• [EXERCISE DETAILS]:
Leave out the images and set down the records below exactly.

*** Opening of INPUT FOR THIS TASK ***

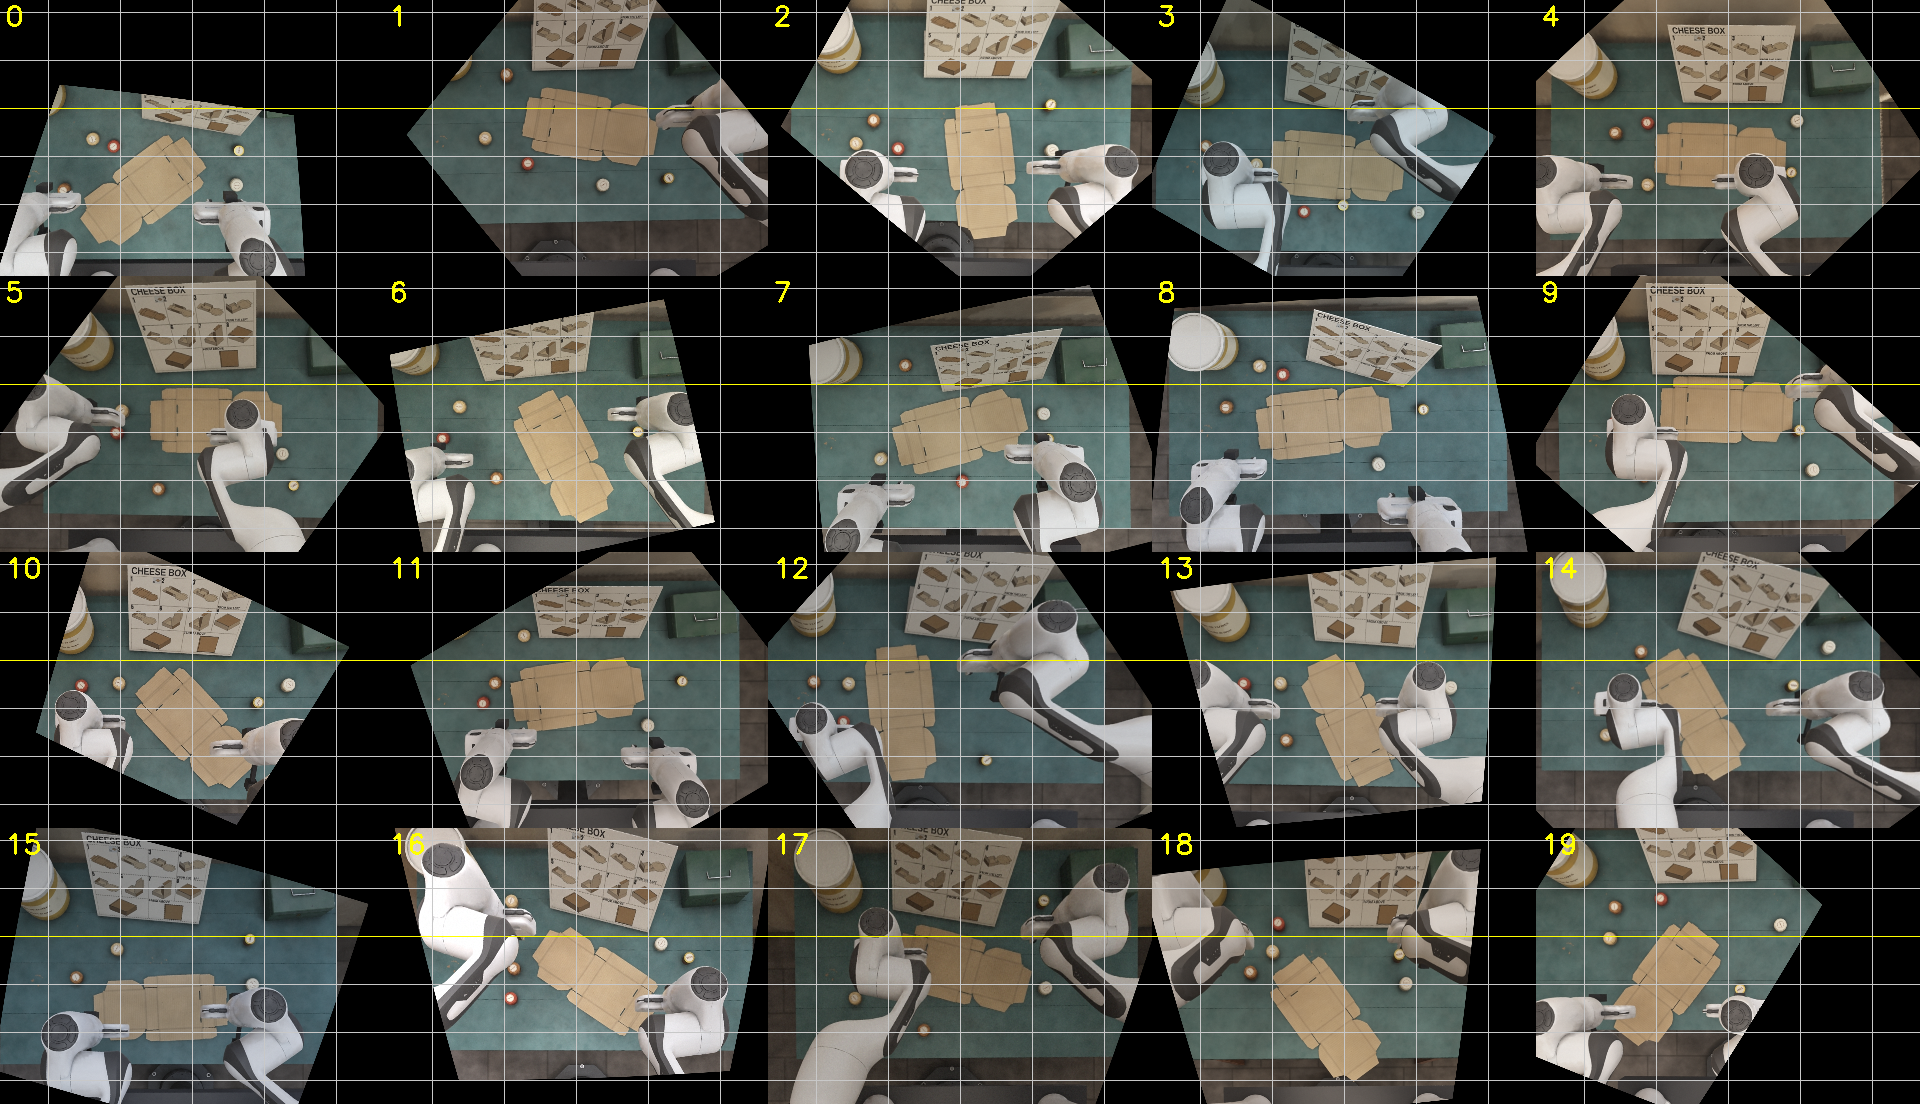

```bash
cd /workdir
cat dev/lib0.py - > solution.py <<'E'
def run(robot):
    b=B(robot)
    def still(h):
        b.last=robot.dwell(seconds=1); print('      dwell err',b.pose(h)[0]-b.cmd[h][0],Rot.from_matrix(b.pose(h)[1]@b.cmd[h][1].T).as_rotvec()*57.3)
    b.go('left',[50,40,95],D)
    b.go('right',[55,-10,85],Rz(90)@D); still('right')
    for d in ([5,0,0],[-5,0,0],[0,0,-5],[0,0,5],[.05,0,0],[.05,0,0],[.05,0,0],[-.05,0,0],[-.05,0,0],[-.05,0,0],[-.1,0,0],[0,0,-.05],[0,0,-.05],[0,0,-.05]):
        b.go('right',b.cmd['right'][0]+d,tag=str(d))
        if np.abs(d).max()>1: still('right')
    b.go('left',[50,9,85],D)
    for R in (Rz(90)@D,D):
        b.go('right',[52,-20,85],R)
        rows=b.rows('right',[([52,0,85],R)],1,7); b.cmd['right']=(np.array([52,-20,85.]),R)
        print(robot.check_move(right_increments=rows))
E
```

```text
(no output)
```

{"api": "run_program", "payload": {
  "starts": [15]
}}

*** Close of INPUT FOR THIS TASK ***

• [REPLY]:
```bash
cd /workdir
cat dev/lib0.py - > solution.py <<'E'
def run(robot):
    b=B(robot)
    def still(h):
        b.last=robot.dwell(seconds=1); print('      dwell err',b.pose(h)[0]-b.cmd[h][0],Rot.from_matrix(b.pose(h)[1]@b.cmd[h][1].T).as_rotvec()*57.3)
    b.go('left',[50,40,95],D)
    b.go('right',[55,-10,85],Rz(90)@D); still('right')
    for d in ([5,0,0],[-5,0,0],[0,0,-5],[0,0,5],[.05,0,0],[.05,0,0],[.05,0,0],[-.05,0,0],[-.05,0,0],[-.05,0,0],[-.1,0,0],[0,0,-.05],[0,0,-.05],[0,0,-.05]):
        b.go('right',b.cmd['right'][0]+d,tag=str(d))
        if np.abs(d).max()>1: still('right')
    b.go('left',[50,9,85],D)
    for R in (Rz(90)@D,D):
        b.go('right',[52,-20,85],R)
        rows=b.rows('right',[([52,0,85],R)],1,7); b.cmd['right']=(np.array([52,-20,85.]),R)
        print(robot.check_move(right_increments=rows))
E
```

```text
(no output)
```

{"api": "run_program", "payload": {
  "starts": [15]
}}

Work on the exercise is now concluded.